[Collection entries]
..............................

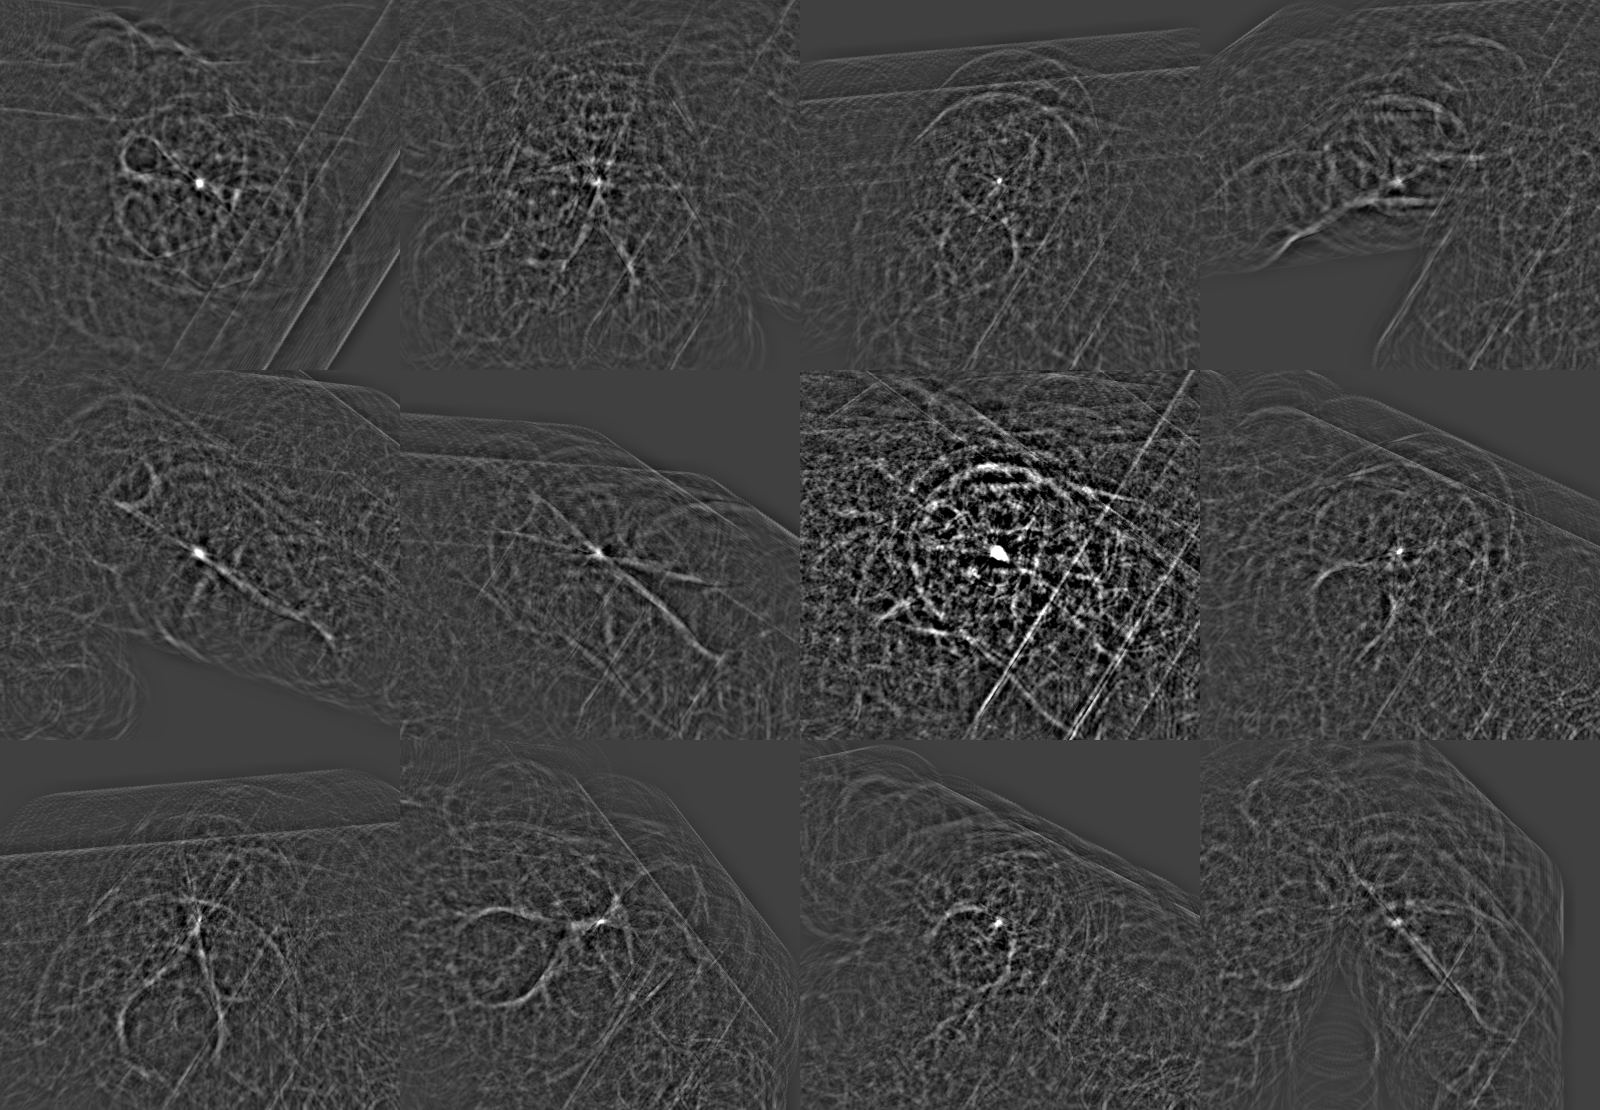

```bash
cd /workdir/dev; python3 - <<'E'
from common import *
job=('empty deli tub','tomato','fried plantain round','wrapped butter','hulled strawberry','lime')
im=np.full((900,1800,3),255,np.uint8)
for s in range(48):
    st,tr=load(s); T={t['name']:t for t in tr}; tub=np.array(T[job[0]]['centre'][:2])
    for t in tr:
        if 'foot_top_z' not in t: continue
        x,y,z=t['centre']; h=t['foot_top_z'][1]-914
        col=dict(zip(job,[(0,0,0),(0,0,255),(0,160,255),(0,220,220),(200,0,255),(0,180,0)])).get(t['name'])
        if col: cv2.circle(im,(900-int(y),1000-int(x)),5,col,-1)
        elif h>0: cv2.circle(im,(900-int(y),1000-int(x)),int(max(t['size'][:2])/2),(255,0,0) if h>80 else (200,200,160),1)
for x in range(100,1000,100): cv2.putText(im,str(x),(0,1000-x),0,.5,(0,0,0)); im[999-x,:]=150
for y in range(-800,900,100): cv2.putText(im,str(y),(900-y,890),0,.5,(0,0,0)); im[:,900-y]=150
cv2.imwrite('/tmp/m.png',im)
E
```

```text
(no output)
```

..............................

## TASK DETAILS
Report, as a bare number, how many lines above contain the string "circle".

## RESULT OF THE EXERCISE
2